From the stride masterworks of early jazz to the extemporized epics of Keith Jarrett, solo pianists have laid down a challenge that the current generation can't ignore. On his third album, Portal, Daniel Kelly steps into the breach with 17 wholly improvised pieces—some less than a minute long, others more than five. They add up to a complete and well-formed thought, imbued with mystery as well as technical rigor.

Is it jazz? Arguably, given its tenacious open-form impulse, not to mention the syncopated rhythm and turbid harmony of "Burning Heart Inside" and the shifting five-beat patterns of "Continuing on…." But Kelly's sweeping arpeggios and reiterative left-hand accompaniments affirm a strong classical influence. His sure tempos steady the music's dreaminess, and lend something of a unifying concept. There are flickers of Lisztian romanticism in "Turbulence," Ravelian impressionism in "Removing the Veil of Illusion" and Bartókian folklore in "Magic Circle Dance."
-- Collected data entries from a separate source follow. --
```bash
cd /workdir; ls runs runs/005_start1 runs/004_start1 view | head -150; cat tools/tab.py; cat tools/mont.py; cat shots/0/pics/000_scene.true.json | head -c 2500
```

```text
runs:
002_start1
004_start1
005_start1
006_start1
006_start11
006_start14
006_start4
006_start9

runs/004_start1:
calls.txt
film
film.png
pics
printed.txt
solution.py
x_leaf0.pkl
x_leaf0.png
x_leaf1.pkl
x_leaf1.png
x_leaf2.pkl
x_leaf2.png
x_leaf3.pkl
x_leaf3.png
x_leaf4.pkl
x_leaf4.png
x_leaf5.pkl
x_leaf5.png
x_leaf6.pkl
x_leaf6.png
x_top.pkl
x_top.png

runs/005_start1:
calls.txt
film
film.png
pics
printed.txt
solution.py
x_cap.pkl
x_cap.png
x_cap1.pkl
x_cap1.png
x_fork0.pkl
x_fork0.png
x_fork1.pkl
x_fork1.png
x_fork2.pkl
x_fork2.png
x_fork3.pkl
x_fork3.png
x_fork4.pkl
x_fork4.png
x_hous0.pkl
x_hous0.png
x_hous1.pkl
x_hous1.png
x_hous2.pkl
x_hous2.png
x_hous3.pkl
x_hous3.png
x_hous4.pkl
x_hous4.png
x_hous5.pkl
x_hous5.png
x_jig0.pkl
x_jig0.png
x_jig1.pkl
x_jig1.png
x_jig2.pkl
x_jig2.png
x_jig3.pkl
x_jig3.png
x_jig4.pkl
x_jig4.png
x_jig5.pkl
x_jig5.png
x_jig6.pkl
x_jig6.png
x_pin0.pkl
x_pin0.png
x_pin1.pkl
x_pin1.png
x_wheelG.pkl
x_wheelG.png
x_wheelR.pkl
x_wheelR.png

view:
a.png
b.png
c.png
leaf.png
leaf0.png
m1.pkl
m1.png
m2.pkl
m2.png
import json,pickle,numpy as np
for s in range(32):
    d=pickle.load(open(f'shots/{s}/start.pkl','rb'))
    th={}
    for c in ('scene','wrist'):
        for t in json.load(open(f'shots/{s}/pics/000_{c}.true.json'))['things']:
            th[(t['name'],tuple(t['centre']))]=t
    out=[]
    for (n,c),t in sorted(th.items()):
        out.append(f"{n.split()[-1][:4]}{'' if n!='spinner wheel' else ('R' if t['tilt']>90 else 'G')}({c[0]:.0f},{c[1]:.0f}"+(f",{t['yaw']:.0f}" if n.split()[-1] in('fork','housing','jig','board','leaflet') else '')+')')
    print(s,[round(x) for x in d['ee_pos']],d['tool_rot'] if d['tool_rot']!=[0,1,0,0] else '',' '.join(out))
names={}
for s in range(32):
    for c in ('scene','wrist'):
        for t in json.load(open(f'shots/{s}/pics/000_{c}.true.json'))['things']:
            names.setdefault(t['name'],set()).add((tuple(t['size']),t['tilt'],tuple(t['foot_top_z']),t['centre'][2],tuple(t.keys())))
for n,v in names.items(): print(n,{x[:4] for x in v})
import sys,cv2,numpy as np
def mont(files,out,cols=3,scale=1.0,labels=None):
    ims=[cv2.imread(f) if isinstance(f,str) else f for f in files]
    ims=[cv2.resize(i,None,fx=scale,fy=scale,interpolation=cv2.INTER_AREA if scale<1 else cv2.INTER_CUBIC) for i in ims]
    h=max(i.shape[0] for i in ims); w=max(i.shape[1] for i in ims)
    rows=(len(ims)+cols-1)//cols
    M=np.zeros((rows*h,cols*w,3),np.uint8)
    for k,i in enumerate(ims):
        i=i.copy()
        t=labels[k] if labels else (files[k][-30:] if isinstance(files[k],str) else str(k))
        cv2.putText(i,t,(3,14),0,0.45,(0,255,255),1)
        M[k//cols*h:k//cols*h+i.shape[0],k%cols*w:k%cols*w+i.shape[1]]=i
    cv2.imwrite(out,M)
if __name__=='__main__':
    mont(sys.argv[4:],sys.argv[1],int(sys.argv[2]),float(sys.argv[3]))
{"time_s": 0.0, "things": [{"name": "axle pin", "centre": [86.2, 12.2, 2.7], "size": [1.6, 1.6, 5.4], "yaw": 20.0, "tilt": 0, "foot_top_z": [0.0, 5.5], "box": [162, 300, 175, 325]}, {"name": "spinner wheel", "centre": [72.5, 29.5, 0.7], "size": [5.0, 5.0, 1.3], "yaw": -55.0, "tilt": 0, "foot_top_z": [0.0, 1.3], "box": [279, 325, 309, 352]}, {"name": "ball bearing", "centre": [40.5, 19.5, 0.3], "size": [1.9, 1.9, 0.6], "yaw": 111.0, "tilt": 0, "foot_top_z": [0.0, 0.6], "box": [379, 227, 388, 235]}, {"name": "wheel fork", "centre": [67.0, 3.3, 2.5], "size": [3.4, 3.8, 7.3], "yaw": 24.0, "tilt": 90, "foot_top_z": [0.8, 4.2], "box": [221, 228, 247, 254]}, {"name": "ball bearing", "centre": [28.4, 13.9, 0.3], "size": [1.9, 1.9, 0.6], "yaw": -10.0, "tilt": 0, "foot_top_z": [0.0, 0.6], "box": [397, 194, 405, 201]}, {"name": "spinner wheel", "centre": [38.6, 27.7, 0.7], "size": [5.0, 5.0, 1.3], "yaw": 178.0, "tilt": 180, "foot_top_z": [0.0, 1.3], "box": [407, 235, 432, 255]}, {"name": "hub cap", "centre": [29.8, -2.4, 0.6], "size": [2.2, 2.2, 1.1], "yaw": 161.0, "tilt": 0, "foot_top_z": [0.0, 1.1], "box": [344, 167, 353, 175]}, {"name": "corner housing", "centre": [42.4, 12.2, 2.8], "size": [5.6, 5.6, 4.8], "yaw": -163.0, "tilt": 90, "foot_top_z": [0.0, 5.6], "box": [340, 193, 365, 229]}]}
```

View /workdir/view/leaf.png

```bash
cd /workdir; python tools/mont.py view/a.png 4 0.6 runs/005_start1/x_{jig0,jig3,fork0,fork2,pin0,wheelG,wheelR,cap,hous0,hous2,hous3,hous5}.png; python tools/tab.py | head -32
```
Kelly does keep a foot in the classical world, working with the Bang on a Can All-Stars and others, while exerting a serious influence on the local jazz scene as an assistant director of Brooklyn service organization Connection Works. His 2007 quartet disc, Duets with Ghosts, matched a fusiony edge with the sampled voices of dadaist poet François Dufrêne, Mississippi prison inmates and Kelly's own great-grandfather. Portal is far more inward, its design as rich as it is unrepeatable. Live, Kelly will start again from scratch, relying on listeners to complete what he calls "a circuit of commitment."
- David R. Adler, Time Out New York

Other quotes:

  "Pianist Daniel Kelly shows great character and depth-definitely a talent to watch."
-John Davis, Latin Jazz Club

"Daniel Kelly comes on like gangbusters and rocks, explodes chord after chord of some of the most exciting Latin Jazz piano I've heard since first seeing Eddie Palmieri years ago at the old Village Gate."
-The Jazz Zine

"The pianist wastes no time in tossing in the Latin fire that one would expect from a pianist named Valdes or Rubalcaba, rather than one named Kelly. Without exaggeration, during a glossy-jazz-magazine blindfold test, Kelly would be identified, ten times out of ten, as a native of Cuba, rather than Ohio . . . At one point, Kelly punctuates the climactic excitement of his solo with the slamming of the keyboard and serpentine lines in clave."
-Don Williamson, 52ndStreet.com

 "Gifted pianist Daniel Kelly is always a delight and his solo work is outstanding . . . topnotch . . . he performs in excellent form." 
-Lee Prosser, Jazz Review

"Daniel Kelly has an uncanny ability to get inside and around the percussive heat and deliver exciting moments on the piano." 
-Jazz Zine.com

"Daniel Kelly's composition is complex and entertaining." 
-Jazz Review.com

 "fist-pounding keyboard attack that has the crowd shouting like a revival meeting . . . masterful evocative performance!" 
-Tom Ineck, www.bermanfoundation.org

 "When pianist Daniel Kelly breaks loose with an exhilarating performance set up by the entire group, attention must be paid . . . [a] performance made possible by Kelly's finely attuned senses of touch and texture." 
 -Don Williamson, JazzReview.com

"Kelly is quite a marvel throughout, whether spitting out burning runs or flowing lyrical elegance, but nowhere does he shine more than on his original, "Momentàneo". His rich, yet slightly wintry hues reflect contemplation and beauty."